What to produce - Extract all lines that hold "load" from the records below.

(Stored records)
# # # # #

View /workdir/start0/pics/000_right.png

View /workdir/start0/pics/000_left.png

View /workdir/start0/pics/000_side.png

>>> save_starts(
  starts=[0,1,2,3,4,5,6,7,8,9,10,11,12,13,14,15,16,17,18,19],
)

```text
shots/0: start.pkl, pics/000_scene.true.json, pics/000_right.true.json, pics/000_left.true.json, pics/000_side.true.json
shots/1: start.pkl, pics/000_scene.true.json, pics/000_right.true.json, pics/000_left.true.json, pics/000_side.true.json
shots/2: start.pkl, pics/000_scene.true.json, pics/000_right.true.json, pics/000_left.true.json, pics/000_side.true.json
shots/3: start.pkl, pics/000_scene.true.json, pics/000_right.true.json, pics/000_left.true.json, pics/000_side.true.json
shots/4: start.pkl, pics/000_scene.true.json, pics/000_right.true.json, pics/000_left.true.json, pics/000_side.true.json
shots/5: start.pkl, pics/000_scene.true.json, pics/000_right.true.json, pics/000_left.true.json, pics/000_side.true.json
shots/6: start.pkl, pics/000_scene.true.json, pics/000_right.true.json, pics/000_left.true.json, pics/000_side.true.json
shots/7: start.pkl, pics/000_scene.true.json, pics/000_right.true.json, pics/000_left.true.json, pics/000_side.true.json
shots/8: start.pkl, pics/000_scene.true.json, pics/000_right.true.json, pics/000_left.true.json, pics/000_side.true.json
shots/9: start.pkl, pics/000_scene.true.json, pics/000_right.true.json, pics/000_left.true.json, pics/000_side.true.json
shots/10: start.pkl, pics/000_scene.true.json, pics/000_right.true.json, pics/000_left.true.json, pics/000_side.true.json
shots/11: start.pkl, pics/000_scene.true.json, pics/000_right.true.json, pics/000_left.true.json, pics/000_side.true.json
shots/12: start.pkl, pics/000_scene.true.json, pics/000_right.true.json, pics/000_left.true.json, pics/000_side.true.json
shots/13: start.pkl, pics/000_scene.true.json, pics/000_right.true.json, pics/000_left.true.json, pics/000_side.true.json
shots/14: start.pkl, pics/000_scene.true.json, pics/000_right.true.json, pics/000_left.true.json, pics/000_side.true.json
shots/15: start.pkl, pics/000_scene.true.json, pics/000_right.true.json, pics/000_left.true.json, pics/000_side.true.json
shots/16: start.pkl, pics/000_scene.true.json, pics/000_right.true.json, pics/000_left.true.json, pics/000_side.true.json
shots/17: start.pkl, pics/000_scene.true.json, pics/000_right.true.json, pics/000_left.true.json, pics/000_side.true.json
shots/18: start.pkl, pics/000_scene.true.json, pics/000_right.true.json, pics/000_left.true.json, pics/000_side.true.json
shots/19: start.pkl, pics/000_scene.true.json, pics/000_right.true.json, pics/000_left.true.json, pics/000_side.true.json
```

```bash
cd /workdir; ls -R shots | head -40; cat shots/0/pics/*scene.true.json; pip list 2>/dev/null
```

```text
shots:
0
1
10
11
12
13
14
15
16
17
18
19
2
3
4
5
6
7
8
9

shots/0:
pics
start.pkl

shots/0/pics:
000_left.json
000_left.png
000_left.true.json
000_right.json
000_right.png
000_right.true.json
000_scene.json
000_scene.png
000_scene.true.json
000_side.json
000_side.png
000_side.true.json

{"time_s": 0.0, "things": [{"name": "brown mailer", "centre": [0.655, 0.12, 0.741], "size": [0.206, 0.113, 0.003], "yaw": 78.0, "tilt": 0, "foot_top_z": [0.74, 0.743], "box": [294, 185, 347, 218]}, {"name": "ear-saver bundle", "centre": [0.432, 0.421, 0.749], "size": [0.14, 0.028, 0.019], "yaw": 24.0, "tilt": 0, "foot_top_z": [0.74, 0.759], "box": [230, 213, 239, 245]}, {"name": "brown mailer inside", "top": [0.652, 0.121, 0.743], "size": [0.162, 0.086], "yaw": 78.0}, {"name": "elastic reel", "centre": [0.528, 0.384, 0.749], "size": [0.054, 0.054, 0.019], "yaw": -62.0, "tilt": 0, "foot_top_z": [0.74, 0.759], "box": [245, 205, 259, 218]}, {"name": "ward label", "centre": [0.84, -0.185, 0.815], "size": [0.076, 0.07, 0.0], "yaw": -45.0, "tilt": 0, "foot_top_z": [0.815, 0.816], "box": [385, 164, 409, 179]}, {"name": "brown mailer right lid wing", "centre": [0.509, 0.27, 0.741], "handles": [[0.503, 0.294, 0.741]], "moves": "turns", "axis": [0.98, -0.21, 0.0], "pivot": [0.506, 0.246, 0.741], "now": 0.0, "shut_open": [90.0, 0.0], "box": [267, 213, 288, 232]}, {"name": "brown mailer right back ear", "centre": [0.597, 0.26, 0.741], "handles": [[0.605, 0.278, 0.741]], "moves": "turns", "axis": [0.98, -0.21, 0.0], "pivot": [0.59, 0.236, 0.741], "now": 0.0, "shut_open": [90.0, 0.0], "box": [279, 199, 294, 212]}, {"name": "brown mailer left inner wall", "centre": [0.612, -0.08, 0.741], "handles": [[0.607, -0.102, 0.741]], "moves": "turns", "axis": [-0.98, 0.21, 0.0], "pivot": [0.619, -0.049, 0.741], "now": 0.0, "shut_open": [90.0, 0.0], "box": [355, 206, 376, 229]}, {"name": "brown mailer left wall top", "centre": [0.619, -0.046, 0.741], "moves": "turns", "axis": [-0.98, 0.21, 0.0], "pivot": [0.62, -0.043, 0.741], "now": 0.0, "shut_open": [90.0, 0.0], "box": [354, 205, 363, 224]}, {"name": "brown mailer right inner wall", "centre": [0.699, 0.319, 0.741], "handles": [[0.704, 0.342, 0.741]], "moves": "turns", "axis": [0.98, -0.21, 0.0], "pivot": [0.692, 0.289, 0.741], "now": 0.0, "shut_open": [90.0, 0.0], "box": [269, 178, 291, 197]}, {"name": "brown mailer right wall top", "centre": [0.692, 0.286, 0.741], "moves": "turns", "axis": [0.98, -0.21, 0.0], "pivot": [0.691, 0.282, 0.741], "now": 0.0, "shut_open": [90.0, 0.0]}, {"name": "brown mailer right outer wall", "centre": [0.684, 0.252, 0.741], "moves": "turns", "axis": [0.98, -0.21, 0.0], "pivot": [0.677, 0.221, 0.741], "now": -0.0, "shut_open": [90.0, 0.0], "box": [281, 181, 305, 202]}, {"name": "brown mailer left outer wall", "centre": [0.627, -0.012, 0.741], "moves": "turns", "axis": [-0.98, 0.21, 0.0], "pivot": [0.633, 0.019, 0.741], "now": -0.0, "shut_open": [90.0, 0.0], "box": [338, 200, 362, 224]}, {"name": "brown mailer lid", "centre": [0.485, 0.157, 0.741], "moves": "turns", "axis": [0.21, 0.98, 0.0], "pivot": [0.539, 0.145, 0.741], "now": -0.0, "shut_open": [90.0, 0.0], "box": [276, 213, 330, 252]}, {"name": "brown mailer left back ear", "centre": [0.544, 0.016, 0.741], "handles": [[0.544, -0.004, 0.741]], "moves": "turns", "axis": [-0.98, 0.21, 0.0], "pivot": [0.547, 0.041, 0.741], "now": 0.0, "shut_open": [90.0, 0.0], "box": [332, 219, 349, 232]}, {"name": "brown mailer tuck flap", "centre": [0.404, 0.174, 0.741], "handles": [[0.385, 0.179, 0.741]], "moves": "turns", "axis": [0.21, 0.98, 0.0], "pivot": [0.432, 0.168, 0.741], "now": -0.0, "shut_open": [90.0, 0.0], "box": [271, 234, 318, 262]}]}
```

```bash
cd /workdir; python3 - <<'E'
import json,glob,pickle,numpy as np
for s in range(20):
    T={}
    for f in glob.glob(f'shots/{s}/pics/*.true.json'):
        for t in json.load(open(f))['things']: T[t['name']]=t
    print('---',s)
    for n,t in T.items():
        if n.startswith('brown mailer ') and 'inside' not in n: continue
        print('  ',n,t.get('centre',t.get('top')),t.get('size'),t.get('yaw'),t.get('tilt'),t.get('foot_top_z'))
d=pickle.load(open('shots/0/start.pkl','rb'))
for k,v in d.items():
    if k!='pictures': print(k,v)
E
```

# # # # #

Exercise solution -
        for t in json.load(open(f))['things']: T[t['name']]=t
d=pickle.load(open('shots/0/start.pkl','rb'))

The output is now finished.